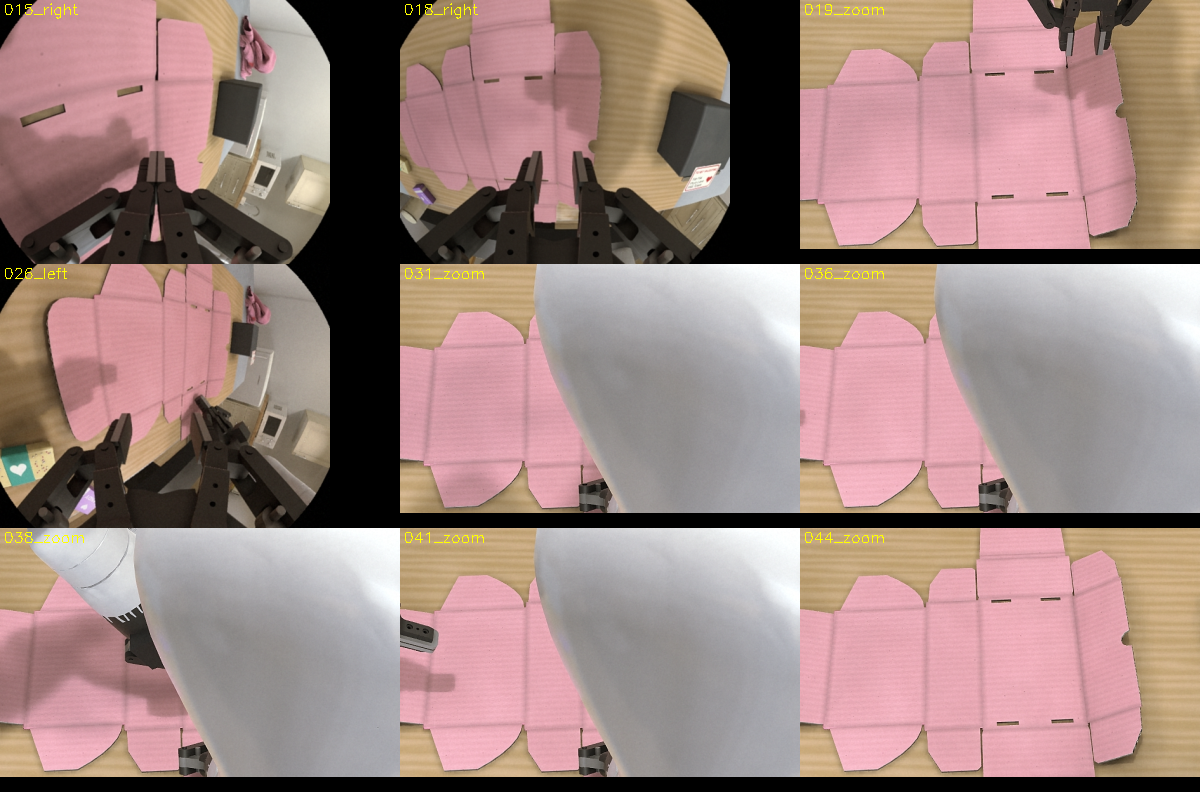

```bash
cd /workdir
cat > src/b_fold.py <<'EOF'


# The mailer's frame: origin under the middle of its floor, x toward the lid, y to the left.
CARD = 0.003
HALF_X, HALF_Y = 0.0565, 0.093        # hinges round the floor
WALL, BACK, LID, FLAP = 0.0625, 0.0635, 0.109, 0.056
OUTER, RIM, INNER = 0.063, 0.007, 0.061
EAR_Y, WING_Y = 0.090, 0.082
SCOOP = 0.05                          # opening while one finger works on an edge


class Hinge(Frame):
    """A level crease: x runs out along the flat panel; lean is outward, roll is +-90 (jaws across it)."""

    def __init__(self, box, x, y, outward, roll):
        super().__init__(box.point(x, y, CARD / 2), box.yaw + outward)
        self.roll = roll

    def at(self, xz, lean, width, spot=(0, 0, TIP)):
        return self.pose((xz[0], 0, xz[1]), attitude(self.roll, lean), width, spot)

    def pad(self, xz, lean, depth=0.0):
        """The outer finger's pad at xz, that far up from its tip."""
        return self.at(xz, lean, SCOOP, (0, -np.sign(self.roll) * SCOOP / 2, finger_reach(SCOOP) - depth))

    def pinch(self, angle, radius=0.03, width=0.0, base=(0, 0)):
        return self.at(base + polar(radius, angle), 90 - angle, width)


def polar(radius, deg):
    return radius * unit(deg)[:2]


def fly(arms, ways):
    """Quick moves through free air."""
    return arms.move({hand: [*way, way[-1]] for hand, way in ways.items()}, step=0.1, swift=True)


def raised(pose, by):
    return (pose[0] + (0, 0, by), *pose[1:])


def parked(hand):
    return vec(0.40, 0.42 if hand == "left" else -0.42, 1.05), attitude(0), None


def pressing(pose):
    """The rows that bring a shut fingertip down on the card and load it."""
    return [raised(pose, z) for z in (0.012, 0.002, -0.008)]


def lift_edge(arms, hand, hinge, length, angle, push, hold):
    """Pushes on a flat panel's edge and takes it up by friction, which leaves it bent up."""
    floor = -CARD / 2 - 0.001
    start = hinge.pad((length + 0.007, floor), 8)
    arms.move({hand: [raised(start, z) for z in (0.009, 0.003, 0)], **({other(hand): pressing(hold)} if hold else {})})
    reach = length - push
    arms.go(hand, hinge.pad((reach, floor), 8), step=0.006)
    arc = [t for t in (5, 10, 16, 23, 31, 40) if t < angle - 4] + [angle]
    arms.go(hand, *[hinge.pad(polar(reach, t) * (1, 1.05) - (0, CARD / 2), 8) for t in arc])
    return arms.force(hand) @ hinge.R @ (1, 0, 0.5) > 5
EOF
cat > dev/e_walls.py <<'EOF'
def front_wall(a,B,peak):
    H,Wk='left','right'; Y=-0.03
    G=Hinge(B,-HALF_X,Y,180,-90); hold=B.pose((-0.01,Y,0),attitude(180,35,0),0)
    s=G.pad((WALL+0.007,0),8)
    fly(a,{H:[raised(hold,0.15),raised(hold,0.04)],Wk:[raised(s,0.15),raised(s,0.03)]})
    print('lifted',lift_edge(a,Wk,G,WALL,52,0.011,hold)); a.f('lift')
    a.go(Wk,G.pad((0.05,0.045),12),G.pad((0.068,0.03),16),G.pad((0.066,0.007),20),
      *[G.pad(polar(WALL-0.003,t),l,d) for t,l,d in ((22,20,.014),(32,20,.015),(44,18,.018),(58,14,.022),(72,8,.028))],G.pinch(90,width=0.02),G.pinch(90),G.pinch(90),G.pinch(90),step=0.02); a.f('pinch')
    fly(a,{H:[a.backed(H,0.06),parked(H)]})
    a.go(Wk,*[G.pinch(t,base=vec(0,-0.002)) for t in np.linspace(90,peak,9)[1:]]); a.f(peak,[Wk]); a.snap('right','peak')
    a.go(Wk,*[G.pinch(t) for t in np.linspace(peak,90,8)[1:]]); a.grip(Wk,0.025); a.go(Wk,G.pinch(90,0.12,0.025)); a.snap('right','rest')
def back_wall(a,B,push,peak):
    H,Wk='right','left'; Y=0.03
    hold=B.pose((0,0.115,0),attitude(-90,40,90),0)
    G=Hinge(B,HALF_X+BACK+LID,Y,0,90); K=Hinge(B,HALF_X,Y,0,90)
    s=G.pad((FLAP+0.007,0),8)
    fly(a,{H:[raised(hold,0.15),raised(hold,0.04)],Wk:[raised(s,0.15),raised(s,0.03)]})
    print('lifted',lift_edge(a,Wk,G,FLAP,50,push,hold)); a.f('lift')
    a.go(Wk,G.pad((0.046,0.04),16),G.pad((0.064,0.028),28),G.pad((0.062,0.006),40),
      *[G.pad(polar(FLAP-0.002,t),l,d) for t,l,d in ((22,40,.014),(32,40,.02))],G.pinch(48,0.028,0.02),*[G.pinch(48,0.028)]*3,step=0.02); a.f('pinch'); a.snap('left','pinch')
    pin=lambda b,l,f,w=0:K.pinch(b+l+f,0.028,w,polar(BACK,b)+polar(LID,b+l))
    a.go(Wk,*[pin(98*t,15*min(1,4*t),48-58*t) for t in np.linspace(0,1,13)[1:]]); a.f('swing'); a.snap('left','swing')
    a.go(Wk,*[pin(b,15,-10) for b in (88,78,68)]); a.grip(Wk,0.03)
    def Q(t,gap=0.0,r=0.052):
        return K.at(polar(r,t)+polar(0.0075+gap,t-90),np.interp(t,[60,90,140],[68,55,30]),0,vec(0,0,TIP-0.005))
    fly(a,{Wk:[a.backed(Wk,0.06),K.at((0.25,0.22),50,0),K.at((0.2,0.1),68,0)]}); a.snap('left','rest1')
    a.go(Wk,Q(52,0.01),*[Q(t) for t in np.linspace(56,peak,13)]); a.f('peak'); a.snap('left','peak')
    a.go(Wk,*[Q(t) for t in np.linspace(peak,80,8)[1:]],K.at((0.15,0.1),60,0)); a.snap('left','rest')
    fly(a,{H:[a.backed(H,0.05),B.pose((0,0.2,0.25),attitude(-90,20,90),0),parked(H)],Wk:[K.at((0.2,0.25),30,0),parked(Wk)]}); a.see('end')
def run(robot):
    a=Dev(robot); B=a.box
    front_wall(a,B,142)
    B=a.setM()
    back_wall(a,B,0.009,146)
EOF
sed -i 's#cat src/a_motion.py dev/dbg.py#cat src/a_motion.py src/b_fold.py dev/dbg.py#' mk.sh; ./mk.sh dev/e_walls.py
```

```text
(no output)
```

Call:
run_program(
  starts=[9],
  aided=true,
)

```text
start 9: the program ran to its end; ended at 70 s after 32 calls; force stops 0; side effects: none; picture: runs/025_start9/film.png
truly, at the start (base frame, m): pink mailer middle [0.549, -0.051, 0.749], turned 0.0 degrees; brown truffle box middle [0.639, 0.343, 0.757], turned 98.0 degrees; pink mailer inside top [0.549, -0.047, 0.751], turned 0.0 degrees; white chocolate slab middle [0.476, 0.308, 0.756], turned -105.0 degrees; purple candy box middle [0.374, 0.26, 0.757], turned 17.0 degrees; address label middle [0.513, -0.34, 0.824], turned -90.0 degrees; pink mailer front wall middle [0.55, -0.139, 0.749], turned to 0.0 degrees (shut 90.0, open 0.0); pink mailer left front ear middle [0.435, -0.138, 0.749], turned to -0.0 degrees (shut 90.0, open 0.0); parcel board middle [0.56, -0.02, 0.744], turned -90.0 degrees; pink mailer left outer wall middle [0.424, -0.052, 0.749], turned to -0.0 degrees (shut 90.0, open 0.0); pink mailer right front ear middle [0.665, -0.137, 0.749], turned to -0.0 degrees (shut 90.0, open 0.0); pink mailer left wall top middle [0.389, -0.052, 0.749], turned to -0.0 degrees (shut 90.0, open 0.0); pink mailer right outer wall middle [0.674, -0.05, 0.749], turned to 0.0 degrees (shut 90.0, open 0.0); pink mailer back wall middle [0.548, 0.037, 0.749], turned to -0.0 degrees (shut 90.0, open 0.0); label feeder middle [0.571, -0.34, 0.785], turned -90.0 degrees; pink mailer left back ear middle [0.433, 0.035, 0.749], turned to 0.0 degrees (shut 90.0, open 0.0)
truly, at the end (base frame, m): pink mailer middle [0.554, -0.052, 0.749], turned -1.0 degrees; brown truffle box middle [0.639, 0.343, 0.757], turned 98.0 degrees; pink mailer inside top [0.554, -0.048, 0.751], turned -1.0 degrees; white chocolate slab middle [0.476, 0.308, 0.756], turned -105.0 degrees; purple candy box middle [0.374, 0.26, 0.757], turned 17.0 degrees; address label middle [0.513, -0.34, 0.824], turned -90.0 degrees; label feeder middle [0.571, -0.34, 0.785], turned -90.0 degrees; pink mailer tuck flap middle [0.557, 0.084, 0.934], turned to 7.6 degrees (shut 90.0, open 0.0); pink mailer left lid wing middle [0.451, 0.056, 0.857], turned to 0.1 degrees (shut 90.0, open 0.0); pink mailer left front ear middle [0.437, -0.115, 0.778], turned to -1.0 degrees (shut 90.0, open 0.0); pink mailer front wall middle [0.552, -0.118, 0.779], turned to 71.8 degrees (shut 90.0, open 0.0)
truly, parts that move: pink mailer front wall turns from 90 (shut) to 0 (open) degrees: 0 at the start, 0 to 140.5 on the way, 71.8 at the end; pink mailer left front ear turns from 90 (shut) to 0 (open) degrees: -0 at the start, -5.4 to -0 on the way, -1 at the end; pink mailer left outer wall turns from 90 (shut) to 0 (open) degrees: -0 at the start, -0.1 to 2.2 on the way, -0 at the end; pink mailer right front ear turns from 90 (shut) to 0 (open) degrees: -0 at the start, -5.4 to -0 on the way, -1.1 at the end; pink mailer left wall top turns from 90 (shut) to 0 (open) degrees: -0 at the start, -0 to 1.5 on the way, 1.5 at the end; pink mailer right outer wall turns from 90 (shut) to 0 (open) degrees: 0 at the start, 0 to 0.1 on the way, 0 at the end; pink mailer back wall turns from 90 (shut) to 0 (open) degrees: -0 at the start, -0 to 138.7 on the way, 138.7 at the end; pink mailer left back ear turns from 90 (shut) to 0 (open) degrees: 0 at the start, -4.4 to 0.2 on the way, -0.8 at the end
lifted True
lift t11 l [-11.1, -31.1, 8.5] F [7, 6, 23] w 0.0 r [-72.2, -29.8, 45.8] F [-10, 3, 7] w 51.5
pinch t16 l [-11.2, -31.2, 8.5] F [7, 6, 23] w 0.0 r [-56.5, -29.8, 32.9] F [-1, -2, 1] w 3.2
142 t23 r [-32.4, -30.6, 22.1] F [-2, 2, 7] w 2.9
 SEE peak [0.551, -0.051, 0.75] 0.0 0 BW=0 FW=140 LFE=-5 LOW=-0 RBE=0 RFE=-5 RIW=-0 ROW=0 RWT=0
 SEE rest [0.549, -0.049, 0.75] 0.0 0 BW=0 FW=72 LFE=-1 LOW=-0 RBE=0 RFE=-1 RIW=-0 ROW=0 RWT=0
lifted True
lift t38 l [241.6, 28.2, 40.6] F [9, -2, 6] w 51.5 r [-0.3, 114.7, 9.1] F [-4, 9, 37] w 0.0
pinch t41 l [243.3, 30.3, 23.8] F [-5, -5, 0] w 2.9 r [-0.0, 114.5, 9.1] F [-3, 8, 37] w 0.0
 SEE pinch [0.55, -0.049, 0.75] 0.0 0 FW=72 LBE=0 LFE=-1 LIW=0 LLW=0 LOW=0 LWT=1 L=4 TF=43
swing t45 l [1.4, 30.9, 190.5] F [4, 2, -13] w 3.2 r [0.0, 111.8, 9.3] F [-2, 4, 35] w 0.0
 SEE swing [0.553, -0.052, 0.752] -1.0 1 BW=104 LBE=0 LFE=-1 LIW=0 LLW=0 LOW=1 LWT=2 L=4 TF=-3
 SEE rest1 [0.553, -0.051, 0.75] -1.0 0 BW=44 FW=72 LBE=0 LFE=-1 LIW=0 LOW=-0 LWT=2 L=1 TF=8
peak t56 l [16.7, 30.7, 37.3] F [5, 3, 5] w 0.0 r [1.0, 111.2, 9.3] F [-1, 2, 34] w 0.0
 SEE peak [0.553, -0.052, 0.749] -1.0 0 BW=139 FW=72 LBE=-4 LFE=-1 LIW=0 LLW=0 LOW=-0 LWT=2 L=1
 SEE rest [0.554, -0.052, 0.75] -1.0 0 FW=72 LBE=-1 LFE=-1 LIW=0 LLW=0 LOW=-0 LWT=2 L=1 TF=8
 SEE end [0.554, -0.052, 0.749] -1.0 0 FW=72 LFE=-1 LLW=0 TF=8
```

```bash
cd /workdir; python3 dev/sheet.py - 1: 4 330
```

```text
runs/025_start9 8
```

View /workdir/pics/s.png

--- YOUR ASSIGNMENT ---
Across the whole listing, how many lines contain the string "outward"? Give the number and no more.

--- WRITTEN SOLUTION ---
3